La comtesse avait placé Geneviève Niseron, la _Péchina_, dans un couvent d’Auxerre, sous prétexte de lui faire apprendre assez de couture pour pouvoir l’employer chez elle, mais en réalité pour la soustraire aux infâmes tentatives de Nicolas Tonsard, que Rigou était parvenu à exempter du service militaire; la comtesse pensait aussi qu’une éducation religieuse, la clôture et une surveillance monastique, sauraient dompter à la longue les passions ardentes de cette précoce petite fille dont le sang monténégrin lui apparaissait parfois comme une flamme menaçante, s’apprêtant de loin à incendier le bonheur domestique de sa fidèle Olympe Michaud.

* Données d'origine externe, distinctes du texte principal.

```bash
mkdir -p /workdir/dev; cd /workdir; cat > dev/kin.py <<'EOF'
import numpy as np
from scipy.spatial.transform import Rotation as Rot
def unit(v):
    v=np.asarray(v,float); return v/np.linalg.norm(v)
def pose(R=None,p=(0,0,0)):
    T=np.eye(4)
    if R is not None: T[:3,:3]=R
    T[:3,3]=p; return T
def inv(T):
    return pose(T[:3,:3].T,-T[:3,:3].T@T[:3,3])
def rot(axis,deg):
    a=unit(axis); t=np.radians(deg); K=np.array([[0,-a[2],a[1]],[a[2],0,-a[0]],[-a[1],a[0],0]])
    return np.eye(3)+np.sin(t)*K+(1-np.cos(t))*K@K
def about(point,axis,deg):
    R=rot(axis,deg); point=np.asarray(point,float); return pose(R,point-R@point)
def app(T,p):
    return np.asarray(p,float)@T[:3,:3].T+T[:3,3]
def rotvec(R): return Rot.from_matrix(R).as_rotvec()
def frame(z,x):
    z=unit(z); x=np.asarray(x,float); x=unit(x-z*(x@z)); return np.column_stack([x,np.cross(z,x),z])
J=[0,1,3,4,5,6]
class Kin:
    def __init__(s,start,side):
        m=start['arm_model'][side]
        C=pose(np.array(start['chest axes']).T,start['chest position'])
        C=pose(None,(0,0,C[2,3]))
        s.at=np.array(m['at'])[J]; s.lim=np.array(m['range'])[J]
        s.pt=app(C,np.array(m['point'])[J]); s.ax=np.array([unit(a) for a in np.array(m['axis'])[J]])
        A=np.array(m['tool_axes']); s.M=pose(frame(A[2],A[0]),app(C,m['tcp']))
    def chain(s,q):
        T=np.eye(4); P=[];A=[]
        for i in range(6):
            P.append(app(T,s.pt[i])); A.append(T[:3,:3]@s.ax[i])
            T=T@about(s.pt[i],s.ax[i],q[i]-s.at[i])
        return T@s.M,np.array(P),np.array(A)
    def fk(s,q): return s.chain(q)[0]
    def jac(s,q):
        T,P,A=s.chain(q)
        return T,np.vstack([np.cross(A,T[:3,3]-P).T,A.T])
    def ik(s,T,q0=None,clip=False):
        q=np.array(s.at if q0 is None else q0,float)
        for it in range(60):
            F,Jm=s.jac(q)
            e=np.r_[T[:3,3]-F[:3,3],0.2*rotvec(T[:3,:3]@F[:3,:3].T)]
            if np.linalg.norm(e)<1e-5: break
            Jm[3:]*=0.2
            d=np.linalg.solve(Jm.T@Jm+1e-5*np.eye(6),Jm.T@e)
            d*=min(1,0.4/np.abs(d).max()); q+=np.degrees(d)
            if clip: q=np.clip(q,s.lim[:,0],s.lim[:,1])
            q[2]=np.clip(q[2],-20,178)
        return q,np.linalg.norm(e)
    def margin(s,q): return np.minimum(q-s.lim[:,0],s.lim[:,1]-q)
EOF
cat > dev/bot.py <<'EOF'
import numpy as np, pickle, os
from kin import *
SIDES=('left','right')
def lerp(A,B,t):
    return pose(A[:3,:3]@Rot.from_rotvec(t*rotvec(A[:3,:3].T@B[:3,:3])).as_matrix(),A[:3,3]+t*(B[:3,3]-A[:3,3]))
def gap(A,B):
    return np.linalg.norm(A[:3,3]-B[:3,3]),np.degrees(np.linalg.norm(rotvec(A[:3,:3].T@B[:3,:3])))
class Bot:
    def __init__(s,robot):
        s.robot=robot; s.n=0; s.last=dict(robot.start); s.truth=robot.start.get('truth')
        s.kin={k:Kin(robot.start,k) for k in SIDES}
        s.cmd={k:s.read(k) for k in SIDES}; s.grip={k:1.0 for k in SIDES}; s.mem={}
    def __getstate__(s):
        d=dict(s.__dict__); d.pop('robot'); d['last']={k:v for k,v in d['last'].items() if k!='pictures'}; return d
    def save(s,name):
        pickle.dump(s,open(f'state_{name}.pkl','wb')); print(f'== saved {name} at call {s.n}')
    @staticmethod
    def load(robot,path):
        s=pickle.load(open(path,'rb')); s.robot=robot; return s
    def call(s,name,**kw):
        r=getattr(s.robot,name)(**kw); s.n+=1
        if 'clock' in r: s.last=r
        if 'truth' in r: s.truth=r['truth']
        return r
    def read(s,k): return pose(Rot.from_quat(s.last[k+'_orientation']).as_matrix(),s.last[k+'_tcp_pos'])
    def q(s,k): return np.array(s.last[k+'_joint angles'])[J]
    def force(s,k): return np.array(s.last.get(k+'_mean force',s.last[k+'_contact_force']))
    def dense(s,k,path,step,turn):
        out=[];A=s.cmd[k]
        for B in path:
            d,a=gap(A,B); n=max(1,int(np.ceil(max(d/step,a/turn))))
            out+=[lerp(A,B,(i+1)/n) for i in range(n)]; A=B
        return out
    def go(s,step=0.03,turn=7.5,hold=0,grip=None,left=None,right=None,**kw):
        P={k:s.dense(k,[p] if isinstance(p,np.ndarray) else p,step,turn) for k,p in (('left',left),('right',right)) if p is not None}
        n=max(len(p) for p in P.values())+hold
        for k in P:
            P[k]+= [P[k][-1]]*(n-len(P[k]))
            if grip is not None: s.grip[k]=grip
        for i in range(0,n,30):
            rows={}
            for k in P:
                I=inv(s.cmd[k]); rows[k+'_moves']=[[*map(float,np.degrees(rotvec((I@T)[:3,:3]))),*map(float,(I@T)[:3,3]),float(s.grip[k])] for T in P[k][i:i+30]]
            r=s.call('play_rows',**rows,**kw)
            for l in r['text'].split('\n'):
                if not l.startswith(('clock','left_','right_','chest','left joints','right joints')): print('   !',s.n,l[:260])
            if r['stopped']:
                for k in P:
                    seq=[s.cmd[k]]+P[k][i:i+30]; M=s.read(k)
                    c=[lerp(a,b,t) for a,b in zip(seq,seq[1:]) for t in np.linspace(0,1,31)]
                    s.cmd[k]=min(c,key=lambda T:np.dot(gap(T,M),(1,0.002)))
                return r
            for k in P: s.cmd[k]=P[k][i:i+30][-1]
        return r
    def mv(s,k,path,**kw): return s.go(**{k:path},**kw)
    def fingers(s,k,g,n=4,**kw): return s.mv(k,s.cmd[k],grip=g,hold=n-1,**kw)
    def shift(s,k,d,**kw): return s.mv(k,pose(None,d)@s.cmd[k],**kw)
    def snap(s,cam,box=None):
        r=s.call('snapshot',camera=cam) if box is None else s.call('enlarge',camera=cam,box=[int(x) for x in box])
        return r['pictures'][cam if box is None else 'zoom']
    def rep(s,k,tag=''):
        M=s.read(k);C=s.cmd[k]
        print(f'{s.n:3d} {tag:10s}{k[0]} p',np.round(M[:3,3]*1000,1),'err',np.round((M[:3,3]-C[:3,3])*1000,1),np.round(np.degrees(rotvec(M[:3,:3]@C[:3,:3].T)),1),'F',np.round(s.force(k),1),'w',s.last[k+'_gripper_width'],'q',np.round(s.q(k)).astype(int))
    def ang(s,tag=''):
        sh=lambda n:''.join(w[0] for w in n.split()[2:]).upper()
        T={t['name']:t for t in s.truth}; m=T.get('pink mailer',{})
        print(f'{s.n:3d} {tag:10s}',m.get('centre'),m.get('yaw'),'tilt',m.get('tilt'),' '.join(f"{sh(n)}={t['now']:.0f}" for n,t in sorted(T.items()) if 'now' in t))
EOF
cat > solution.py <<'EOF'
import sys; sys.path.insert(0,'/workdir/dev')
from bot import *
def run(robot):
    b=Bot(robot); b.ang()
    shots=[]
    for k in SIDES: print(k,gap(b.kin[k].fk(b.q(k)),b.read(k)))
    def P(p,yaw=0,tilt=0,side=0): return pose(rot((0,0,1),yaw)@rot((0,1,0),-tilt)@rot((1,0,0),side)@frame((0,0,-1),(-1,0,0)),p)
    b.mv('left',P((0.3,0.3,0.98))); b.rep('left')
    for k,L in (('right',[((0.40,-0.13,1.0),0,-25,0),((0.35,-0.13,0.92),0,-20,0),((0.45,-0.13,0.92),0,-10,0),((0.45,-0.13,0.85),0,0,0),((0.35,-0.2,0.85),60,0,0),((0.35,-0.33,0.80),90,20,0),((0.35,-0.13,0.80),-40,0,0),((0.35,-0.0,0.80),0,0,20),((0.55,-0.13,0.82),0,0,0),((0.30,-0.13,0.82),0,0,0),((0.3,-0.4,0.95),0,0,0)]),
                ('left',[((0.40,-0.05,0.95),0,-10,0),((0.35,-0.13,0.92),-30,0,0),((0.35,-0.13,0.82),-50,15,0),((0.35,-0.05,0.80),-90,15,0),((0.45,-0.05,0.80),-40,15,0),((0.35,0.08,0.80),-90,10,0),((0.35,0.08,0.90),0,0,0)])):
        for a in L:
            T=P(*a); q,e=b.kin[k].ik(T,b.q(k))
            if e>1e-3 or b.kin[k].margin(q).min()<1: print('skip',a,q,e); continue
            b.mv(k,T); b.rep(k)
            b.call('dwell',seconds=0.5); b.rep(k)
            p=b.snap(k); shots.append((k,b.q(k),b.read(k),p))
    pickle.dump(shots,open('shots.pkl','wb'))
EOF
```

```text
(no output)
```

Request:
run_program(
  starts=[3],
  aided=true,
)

Donc, on était tranquille au château des Aigues. Le comte, endormi par Sibilet, rassuré par Michaud, s’applaudissait de sa fermeté, remerciait sa femme d’avoir contribué par sa bienfaisance à l’immense résultat de leur tranquillité. La question de la vente du bois, le général se réservait de la résoudre à Paris en s’entendant avec des marchands. Il n’avait aucune idée de la manière dont se fait le commerce, et il ignorait complétement l’influence de Gaubertin sur le cours de l’Yonne, qui approvisionnait Paris en grande partie.